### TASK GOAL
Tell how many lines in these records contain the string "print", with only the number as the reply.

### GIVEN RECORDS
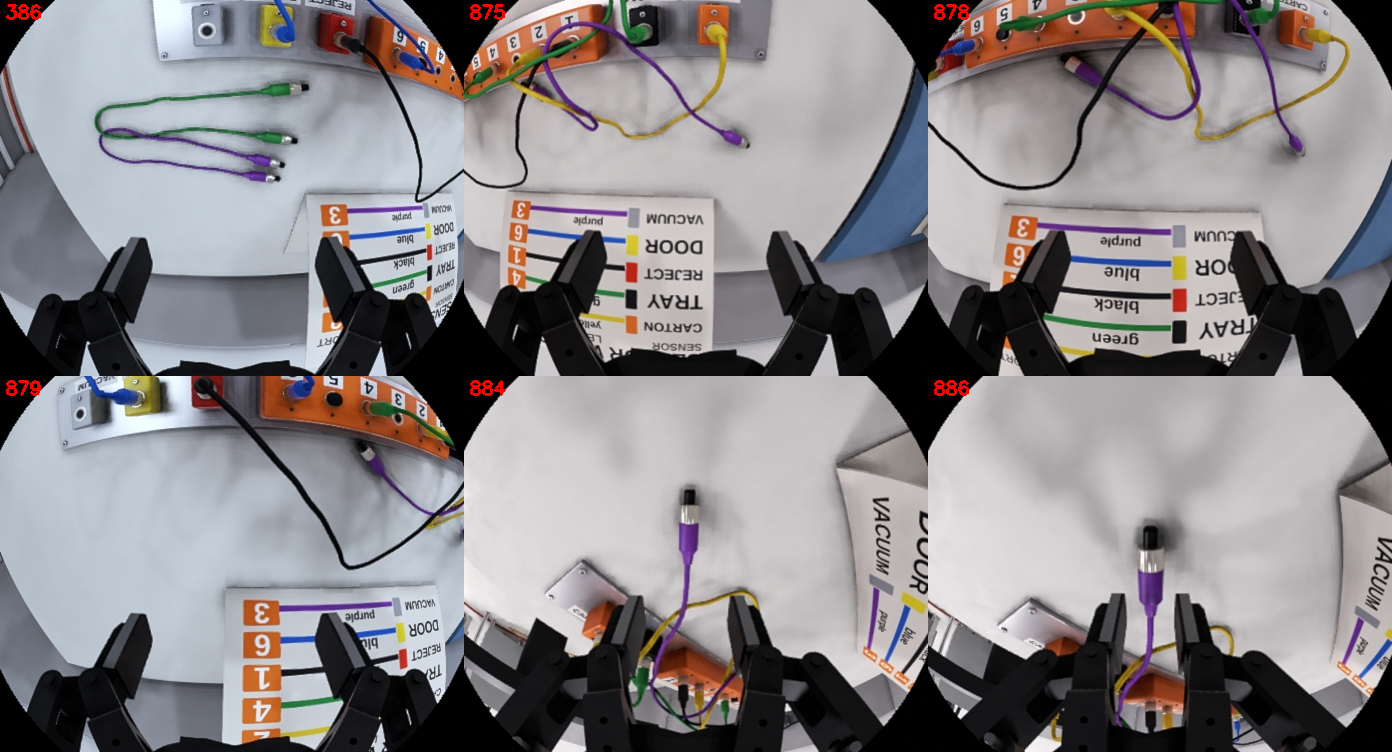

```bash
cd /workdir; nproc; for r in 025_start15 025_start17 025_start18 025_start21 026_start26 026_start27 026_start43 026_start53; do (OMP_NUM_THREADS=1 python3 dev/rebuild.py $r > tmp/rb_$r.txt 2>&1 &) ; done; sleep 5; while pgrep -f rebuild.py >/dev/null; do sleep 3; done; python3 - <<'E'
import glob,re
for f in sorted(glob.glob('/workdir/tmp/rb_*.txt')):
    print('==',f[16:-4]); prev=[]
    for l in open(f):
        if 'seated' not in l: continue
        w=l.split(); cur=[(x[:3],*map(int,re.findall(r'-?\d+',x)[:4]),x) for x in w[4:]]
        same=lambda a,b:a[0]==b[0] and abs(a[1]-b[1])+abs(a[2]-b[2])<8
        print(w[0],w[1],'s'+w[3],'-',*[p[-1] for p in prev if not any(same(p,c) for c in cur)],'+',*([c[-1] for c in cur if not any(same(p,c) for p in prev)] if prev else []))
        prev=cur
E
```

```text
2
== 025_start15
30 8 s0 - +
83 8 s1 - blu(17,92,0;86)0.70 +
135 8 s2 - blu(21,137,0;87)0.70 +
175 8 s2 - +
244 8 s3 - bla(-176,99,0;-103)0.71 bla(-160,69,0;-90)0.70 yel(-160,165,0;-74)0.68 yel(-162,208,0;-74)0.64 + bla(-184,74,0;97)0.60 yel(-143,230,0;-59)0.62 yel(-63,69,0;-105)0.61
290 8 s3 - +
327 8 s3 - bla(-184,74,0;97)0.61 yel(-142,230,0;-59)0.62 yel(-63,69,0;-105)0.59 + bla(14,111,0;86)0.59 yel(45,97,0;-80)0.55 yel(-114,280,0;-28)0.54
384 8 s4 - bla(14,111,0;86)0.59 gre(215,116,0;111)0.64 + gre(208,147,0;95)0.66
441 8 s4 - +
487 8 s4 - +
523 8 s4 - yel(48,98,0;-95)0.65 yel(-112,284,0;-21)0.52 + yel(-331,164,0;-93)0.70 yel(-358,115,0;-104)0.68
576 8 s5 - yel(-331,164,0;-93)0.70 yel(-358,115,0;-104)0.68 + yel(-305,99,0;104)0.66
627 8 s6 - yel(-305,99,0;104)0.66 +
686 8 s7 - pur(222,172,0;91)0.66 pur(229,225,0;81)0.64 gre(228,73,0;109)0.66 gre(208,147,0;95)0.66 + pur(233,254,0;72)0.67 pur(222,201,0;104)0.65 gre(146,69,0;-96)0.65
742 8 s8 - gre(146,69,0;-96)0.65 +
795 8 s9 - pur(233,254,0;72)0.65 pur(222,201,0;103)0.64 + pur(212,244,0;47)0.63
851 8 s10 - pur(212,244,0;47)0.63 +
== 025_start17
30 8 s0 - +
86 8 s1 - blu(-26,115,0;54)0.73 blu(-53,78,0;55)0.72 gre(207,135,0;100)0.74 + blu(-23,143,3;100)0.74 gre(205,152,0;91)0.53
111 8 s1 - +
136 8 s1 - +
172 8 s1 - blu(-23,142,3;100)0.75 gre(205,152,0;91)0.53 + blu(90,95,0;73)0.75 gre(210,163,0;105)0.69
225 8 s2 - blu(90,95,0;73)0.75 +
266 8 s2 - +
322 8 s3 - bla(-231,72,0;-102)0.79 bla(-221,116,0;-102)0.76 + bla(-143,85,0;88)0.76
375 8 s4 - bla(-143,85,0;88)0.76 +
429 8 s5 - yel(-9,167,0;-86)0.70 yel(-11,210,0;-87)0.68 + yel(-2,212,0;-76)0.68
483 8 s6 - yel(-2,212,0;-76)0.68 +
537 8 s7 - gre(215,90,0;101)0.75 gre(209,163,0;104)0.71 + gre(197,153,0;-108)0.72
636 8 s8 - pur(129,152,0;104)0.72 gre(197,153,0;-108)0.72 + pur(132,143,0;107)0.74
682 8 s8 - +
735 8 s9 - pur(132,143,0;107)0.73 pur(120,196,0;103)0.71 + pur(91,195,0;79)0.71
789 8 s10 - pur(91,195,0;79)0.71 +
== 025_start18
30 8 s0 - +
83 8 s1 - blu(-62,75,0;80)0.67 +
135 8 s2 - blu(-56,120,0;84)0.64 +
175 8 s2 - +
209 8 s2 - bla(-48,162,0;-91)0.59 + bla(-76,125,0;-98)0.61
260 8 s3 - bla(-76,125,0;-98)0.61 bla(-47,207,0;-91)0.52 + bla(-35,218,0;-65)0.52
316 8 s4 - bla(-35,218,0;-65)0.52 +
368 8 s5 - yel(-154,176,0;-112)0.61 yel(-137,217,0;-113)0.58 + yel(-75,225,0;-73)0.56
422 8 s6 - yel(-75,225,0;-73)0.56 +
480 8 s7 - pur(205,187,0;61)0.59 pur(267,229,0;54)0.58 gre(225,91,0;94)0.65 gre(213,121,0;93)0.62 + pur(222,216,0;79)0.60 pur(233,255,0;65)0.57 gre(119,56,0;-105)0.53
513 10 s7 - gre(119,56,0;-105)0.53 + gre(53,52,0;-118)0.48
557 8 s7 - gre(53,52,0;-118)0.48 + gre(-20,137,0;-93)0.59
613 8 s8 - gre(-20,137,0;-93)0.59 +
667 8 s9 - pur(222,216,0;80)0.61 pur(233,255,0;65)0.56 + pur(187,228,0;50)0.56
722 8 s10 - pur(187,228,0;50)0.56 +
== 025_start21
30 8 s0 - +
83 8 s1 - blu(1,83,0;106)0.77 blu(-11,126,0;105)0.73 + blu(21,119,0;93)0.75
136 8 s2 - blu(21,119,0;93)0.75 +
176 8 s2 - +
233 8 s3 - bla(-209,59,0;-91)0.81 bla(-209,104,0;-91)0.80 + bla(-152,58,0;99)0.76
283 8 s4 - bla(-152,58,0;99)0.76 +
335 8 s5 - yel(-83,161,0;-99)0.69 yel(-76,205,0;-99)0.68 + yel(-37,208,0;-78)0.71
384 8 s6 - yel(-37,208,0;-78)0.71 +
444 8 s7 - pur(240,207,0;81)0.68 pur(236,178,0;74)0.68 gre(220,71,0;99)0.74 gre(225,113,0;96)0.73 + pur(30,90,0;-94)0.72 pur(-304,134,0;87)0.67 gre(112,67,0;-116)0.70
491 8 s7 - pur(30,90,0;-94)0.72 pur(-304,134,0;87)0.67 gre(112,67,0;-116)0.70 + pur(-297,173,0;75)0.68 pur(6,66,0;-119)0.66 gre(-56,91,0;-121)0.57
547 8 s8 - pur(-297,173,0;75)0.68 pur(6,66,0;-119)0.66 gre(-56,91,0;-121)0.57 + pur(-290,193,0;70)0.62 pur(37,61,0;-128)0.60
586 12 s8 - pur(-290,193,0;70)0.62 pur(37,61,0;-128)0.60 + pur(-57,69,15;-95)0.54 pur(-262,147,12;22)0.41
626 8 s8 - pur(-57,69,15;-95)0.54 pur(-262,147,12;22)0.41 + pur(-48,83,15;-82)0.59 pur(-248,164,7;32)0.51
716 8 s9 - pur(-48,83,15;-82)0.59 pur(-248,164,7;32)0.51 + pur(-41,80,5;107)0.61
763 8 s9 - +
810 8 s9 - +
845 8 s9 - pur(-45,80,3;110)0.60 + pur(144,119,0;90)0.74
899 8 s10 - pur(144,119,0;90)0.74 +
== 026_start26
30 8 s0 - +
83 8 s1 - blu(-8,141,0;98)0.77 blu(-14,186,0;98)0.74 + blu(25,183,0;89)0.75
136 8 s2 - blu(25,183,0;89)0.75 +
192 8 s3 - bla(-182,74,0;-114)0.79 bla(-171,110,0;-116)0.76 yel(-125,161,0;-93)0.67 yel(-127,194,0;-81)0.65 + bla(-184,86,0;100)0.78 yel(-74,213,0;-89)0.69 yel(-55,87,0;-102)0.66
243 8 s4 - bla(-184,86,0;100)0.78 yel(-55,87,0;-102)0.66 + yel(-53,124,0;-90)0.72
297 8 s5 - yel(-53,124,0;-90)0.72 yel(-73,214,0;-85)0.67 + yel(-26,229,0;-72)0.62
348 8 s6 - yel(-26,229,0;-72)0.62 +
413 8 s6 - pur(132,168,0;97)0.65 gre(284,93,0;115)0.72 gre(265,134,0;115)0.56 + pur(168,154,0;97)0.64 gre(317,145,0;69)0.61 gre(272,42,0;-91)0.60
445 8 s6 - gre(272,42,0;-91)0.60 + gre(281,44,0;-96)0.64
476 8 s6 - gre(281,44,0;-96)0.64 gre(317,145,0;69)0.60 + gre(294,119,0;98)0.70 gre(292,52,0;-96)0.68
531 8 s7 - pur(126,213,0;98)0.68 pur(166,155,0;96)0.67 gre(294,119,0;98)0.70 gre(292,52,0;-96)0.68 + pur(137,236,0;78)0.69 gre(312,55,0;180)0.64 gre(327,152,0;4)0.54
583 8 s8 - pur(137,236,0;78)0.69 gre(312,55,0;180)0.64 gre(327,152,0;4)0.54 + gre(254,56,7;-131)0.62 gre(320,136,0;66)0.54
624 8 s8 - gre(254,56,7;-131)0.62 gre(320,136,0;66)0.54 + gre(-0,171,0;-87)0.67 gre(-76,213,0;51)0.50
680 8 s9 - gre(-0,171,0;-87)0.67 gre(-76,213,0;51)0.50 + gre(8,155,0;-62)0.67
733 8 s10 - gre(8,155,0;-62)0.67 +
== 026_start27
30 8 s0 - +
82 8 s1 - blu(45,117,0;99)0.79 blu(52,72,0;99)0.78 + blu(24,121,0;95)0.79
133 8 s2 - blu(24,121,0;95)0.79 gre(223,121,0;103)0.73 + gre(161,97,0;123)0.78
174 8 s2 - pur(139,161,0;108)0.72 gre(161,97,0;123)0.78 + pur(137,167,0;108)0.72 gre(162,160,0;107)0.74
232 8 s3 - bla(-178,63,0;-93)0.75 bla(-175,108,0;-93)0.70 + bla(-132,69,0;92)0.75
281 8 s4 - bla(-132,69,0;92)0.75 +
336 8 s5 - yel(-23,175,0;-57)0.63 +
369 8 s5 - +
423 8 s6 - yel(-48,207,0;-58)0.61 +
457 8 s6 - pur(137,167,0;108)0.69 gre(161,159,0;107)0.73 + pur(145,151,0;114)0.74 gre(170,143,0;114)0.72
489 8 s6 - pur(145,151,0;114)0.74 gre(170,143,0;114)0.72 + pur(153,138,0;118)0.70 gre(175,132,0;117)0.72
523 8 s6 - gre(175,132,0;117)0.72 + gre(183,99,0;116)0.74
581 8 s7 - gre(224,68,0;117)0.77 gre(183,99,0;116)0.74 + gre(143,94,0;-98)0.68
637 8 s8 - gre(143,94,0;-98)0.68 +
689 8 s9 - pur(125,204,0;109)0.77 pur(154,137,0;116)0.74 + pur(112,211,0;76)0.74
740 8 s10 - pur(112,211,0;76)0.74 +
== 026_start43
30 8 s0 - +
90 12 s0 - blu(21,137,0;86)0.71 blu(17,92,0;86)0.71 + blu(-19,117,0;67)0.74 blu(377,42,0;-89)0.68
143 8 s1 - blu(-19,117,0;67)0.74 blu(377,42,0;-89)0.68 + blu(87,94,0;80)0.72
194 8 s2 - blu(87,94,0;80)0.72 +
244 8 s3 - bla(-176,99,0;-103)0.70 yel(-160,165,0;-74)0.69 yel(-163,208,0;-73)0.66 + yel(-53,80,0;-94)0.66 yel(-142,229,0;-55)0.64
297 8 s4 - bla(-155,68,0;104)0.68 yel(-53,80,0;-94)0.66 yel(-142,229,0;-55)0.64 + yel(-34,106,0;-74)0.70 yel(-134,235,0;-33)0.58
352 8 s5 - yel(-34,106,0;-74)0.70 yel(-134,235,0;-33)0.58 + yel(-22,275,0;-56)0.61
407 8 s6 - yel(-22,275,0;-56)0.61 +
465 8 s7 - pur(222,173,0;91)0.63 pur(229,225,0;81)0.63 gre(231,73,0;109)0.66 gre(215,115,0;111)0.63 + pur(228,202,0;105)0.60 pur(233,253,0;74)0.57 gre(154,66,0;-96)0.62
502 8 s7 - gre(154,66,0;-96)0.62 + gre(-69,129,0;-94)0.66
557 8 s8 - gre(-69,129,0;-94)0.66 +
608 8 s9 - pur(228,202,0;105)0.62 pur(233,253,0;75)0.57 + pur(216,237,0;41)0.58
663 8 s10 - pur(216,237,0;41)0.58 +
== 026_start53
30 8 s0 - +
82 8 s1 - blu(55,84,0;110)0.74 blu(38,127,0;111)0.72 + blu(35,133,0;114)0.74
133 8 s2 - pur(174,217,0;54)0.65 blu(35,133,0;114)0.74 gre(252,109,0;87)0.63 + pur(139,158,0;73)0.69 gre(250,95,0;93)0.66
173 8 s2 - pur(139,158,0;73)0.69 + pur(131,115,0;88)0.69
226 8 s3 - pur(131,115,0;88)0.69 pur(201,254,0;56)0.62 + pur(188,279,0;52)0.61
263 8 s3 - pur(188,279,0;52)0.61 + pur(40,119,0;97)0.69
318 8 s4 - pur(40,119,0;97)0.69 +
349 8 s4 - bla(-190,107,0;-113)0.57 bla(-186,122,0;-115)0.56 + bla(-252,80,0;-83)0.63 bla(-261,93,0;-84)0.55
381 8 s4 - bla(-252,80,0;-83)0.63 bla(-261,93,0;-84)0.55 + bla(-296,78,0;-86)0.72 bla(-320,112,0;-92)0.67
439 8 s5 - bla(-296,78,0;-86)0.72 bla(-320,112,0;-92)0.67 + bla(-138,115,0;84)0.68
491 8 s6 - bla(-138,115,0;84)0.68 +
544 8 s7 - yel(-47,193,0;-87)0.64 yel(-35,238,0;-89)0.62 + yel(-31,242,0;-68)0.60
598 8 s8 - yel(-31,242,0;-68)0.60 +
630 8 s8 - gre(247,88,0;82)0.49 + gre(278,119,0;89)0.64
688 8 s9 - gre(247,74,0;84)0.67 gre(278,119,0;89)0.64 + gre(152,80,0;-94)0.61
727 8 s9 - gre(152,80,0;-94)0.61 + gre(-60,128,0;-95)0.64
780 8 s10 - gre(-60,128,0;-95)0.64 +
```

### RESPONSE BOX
2